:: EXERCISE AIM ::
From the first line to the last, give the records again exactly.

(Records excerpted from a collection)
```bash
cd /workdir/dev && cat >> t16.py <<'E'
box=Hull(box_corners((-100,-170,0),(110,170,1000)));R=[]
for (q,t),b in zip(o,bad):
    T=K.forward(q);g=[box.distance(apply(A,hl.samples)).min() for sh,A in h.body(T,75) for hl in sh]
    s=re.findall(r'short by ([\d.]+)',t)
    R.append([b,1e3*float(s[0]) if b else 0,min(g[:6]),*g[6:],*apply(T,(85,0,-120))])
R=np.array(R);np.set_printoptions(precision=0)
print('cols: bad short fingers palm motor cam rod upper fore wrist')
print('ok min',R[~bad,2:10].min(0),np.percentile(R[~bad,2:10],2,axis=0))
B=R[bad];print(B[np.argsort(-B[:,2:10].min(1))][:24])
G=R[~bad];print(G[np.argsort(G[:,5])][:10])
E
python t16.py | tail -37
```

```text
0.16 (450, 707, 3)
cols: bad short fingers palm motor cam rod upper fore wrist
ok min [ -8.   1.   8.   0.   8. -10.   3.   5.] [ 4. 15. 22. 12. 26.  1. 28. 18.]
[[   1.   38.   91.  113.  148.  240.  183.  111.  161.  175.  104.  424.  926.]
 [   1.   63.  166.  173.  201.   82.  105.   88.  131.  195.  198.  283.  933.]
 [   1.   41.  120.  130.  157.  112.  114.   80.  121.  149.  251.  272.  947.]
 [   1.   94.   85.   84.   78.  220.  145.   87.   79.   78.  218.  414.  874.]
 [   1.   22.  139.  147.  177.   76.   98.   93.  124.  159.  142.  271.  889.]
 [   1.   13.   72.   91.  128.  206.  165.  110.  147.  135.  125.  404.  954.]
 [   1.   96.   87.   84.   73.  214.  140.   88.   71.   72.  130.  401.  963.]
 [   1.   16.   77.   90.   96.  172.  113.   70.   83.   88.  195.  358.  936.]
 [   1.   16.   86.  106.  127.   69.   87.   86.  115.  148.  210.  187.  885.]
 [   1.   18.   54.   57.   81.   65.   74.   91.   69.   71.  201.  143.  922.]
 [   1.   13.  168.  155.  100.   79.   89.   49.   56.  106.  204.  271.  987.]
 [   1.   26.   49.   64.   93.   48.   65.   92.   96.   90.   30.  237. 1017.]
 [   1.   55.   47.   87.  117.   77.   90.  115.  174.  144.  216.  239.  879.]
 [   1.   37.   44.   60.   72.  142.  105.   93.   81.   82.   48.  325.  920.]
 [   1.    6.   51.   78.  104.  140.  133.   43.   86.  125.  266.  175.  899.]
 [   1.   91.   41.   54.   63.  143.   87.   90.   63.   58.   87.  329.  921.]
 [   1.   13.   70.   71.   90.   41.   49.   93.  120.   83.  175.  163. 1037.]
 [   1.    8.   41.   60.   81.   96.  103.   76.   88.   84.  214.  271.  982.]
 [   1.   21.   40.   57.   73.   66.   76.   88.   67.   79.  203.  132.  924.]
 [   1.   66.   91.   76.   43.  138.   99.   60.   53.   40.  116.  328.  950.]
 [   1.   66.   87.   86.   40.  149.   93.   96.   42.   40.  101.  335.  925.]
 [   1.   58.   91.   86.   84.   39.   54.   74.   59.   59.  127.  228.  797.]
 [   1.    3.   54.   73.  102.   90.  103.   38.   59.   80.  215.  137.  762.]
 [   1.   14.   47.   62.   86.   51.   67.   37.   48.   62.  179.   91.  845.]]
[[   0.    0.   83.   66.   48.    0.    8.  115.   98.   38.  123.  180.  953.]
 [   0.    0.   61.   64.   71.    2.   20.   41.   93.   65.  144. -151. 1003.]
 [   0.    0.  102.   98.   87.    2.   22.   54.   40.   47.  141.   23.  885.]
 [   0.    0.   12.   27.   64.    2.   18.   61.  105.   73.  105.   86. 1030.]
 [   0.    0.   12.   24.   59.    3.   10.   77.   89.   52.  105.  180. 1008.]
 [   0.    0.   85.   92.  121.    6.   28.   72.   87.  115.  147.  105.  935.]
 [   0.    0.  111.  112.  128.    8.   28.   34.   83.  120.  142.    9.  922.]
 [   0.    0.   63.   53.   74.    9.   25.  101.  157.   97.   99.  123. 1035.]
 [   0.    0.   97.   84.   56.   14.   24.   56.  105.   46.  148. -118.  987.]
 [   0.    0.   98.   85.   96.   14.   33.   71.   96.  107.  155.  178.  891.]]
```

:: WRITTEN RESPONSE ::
```bash
cd /workdir/dev && cat >> t16.py <<'E'
box=Hull(box_corners((-100,-170,0),(110,170,1000)));R=[]
for (q,t),b in zip(o,bad):
    T=K.forward(q);g=[box.distance(apply(A,hl.samples)).min() for sh,A in h.body(T,75) for hl in sh]
    s=re.findall(r'short by ([\d.]+)',t)
    R.append([b,1e3*float(s[0]) if b else 0,min(g[:6]),*g[6:],*apply(T,(85,0,-120))])
R=np.array(R);np.set_printoptions(precision=0)
print('cols: bad short fingers palm motor cam rod upper fore wrist')
print('ok min',R[~bad,2:10].min(0),np.percentile(R[~bad,2:10],2,axis=0))
B=R[bad];print(B[np.argsort(-B[:,2:10].min(1))][:24])
G=R[~bad];print(G[np.argsort(G[:,5])][:10])
E
python t16.py | tail -37
```

```text
0.16 (450, 707, 3)
cols: bad short fingers palm motor cam rod upper fore wrist
ok min [ -8.   1.   8.   0.   8. -10.   3.   5.] [ 4. 15. 22. 12. 26.  1. 28. 18.]
[[   1.   38.   91.  113.  148.  240.  183.  111.  161.  175.  104.  424.  926.]
 [   1.   63.  166.  173.  201.   82.  105.   88.  131.  195.  198.  283.  933.]
 [   1.   41.  120.  130.  157.  112.  114.   80.  121.  149.  251.  272.  947.]
 [   1.   94.   85.   84.   78.  220.  145.   87.   79.   78.  218.  414.  874.]
 [   1.   22.  139.  147.  177.   76.   98.   93.  124.  159.  142.  271.  889.]
 [   1.   13.   72.   91.  128.  206.  165.  110.  147.  135.  125.  404.  954.]
 [   1.   96.   87.   84.   73.  214.  140.   88.   71.   72.  130.  401.  963.]
 [   1.   16.   77.   90.   96.  172.  113.   70.   83.   88.  195.  358.  936.]
 [   1.   16.   86.  106.  127.   69.   87.   86.  115.  148.  210.  187.  885.]
 [   1.   18.   54.   57.   81.   65.   74.   91.   69.   71.  201.  143.  922.]
 [   1.   13.  168.  155.  100.   79.   89.   49.   56.  106.  204.  271.  987.]
 [   1.   26.   49.   64.   93.   48.   65.   92.   96.   90.   30.  237. 1017.]
 [   1.   55.   47.   87.  117.   77.   90.  115.  174.  144.  216.  239.  879.]
 [   1.   37.   44.   60.   72.  142.  105.   93.   81.   82.   48.  325.  920.]
 [   1.    6.   51.   78.  104.  140.  133.   43.   86.  125.  266.  175.  899.]
 [   1.   91.   41.   54.   63.  143.   87.   90.   63.   58.   87.  329.  921.]
 [   1.   13.   70.   71.   90.   41.   49.   93.  120.   83.  175.  163. 1037.]
 [   1.    8.   41.   60.   81.   96.  103.   76.   88.   84.  214.  271.  982.]
 [   1.   21.   40.   57.   73.   66.   76.   88.   67.   79.  203.  132.  924.]
 [   1.   66.   91.   76.   43.  138.   99.   60.   53.   40.  116.  328.  950.]
 [   1.   66.   87.   86.   40.  149.   93.   96.   42.   40.  101.  335.  925.]
 [   1.   58.   91.   86.   84.   39.   54.   74.   59.   59.  127.  228.  797.]
 [   1.    3.   54.   73.  102.   90.  103.   38.   59.   80.  215.  137.  762.]
 [   1.   14.   47.   62.   86.   51.   67.   37.   48.   62.  179.   91.  845.]]
[[   0.    0.   83.   66.   48.    0.    8.  115.   98.   38.  123.  180.  953.]
 [   0.    0.   61.   64.   71.    2.   20.   41.   93.   65.  144. -151. 1003.]
 [   0.    0.  102.   98.   87.    2.   22.   54.   40.   47.  141.   23.  885.]
 [   0.    0.   12.   27.   64.    2.   18.   61.  105.   73.  105.   86. 1030.]
 [   0.    0.   12.   24.   59.    3.   10.   77.   89.   52.  105.  180. 1008.]
 [   0.    0.   85.   92.  121.    6.   28.   72.   87.  115.  147.  105.  935.]
 [   0.    0.  111.  112.  128.    8.   28.   34.   83.  120.  142.    9.  922.]
 [   0.    0.   63.   53.   74.    9.   25.  101.  157.   97.   99.  123. 1035.]
 [   0.    0.   97.   84.   56.   14.   24.   56.  105.   46.  148. -118.  987.]
 [   0.    0.   98.   85.   96.   14.   33.   71.   96.  107.  155.  178.  891.]]
```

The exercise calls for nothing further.